Born into a wine making family in Libourne, Rolland grew up on the family's estate Château Le Bon Pasteur in Pomerol. After high school, Rolland enrolled at Tour Blanche Viticultural and Oenology school in Bordeaux with his father's encouragement. Excelling in his studies, he was one of five students chosen by director Jean-Pierre Navarre to evaluate the program's quality against that of the prestigious Bordeaux Oenology Institute. Rolland later enrolled in the institute, where he met his wife and fellow oenologist, Dany Rolland, and graduated as part of the class of 1972.
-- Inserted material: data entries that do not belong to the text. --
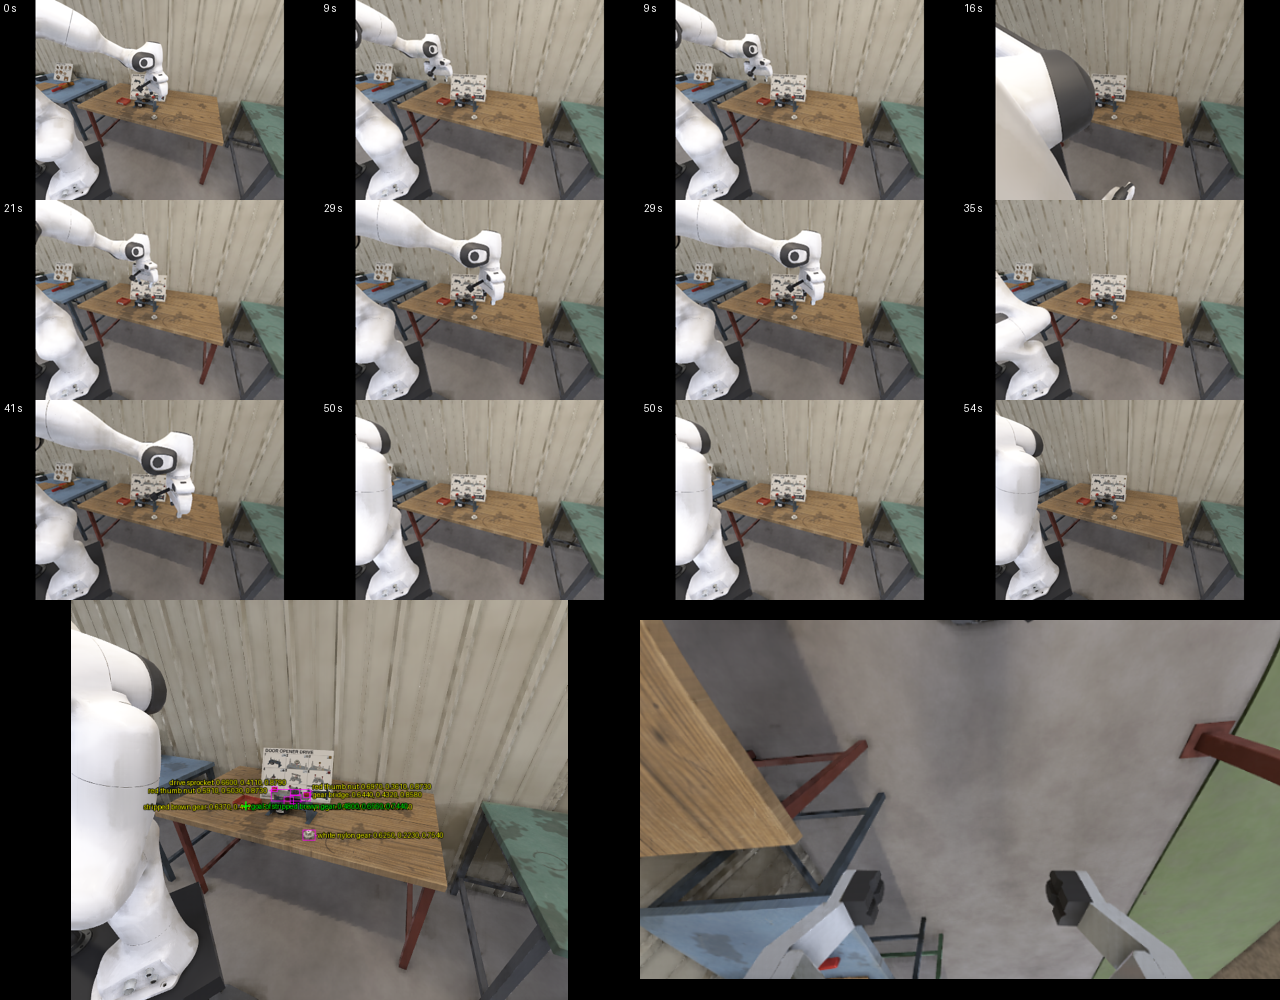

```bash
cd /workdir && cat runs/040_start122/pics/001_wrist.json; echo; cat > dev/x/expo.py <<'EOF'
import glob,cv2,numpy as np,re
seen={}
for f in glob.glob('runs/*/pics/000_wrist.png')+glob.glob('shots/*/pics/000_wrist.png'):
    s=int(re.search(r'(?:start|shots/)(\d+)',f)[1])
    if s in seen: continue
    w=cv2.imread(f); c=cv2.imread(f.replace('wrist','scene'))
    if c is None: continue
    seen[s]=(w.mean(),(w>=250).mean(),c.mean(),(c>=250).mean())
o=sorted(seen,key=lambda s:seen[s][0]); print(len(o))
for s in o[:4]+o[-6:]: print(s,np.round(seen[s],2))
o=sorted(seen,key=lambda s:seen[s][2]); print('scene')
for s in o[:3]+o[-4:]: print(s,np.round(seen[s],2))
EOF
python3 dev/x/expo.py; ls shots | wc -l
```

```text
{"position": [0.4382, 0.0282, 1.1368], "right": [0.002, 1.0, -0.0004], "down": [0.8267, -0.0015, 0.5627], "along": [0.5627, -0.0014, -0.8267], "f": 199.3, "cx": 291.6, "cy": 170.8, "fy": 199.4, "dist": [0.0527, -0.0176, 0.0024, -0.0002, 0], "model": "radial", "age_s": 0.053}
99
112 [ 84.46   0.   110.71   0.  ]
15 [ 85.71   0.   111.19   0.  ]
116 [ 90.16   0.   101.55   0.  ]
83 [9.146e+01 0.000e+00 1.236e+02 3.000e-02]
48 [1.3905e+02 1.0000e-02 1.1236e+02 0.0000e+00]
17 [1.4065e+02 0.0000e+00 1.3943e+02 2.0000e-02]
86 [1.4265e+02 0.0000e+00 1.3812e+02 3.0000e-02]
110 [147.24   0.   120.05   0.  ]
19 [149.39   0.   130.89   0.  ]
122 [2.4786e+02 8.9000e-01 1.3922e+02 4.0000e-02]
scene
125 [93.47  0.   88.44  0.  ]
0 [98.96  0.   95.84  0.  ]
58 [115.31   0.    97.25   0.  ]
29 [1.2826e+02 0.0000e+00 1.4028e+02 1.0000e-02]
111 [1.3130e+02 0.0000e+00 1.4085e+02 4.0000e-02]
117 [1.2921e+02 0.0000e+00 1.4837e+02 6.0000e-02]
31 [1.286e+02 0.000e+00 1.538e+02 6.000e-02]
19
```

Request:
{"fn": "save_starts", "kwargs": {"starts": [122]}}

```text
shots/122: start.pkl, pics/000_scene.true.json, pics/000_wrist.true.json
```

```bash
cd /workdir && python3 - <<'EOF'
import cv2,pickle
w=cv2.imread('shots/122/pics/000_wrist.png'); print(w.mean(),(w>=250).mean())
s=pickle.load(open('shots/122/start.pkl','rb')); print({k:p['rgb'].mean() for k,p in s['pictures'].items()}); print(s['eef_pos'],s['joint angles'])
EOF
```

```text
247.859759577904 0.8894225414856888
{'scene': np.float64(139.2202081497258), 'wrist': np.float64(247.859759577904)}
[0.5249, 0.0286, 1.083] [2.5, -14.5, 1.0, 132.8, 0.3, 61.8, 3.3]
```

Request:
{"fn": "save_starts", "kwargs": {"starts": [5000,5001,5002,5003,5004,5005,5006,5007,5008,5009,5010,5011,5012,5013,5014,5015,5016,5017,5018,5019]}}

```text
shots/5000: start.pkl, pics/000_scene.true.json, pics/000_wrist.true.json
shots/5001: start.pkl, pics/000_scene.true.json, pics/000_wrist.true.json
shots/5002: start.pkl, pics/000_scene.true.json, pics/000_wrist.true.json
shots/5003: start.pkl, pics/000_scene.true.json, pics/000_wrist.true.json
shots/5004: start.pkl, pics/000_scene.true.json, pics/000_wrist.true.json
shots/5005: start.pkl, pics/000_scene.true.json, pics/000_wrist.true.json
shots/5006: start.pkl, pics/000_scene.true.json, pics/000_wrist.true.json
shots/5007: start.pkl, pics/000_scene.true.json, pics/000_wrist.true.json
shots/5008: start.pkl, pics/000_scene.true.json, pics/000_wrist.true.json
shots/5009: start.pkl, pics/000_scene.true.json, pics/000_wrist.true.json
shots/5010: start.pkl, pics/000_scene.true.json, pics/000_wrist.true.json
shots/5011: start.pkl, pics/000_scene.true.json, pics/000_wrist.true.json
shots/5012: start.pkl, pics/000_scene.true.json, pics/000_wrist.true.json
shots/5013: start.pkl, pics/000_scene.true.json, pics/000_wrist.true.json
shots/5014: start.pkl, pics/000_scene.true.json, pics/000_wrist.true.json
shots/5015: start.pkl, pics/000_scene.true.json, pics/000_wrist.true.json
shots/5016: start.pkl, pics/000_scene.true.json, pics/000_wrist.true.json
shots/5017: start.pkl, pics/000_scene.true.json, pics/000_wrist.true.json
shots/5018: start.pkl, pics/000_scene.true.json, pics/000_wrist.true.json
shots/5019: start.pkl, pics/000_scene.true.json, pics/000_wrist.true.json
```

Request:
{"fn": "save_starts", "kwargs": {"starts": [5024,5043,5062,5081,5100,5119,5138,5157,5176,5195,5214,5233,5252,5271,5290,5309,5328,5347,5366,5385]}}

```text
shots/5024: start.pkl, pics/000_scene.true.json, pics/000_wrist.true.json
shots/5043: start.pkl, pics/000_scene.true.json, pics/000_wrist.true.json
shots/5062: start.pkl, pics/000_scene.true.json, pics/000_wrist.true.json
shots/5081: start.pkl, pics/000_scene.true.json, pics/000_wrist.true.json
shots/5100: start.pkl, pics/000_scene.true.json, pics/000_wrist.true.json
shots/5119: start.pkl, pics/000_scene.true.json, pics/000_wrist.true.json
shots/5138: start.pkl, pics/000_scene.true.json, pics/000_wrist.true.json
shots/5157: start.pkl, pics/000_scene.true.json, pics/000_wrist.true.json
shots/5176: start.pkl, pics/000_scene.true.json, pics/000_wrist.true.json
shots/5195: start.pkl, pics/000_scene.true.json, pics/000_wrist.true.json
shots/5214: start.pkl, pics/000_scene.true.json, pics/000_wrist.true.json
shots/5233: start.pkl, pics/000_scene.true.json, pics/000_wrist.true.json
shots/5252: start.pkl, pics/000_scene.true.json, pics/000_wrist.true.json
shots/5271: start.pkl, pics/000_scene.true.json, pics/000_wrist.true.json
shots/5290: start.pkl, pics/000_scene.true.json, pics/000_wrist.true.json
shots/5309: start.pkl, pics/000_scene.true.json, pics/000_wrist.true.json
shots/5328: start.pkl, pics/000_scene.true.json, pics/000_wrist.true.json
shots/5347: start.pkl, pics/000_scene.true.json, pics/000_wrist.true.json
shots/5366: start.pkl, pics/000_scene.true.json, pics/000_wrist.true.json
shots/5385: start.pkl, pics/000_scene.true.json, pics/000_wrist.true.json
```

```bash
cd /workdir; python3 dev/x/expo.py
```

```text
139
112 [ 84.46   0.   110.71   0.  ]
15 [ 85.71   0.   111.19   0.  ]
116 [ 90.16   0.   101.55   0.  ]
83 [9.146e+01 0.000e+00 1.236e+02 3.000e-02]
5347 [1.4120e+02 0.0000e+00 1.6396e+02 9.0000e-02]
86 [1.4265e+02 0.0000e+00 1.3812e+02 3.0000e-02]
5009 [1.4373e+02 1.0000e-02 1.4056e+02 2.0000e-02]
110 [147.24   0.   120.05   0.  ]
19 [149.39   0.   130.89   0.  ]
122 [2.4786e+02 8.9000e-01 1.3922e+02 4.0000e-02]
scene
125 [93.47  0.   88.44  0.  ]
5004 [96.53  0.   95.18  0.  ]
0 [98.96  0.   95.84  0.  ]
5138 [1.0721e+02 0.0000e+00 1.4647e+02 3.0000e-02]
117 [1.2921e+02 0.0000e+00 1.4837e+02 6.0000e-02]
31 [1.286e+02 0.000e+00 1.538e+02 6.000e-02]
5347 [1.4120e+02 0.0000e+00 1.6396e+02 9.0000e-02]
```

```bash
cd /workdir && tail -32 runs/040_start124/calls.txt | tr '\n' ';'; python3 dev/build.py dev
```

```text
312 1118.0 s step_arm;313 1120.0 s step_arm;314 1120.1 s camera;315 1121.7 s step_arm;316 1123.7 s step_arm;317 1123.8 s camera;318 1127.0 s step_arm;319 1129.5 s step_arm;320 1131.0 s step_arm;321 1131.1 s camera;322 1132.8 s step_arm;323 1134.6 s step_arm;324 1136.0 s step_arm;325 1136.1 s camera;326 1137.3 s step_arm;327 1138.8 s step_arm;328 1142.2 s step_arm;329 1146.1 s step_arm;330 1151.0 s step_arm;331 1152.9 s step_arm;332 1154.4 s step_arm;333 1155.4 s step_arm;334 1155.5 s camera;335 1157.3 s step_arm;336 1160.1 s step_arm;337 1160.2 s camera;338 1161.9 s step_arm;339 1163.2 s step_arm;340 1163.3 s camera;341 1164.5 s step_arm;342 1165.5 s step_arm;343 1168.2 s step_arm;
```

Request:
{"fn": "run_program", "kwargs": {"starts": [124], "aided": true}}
At the institute, Michel Rolland studied under the tutelage of renowned oenologists Pierre Sudraud, Pascal Ribéreau-Gayon, Jean Ribéreau-Gayon, and Émile Peynaud. Rolland has said these men were a great influence upon him and considered them the "Fathers of Modern Oenology".

==Career==
In 1973, Rolland and his wife bought into an oenology lab on the Right Bank of Bordeaux in the town of Libourne. They took over full control of the lab in 1976 and expanded it to include tasting rooms. By 2006, the Rolland's lab employed eight full-time technicians, analyzing samples from nearly 800 wine estates in France each year. Rolland's two daughters, Stéphanie & Marie, also work at the lab.

Michel Rolland's first clients included the Bordeaux Châteaux Troplong Mondot, Angélus, and Beau-Séjour Bécot. An early setback was the loss of two Saint-Émilion first growths, Château Canon and Château La Gaffelière, due to conflict in style with the owners and Rolland. According to Rolland, the loss "calmed him down" and brought him out of an awkward stage in his early career. Twenty years later, the two chateaux returned to be part of the more than 100 wineries who employ Michel Rolland as their consultant.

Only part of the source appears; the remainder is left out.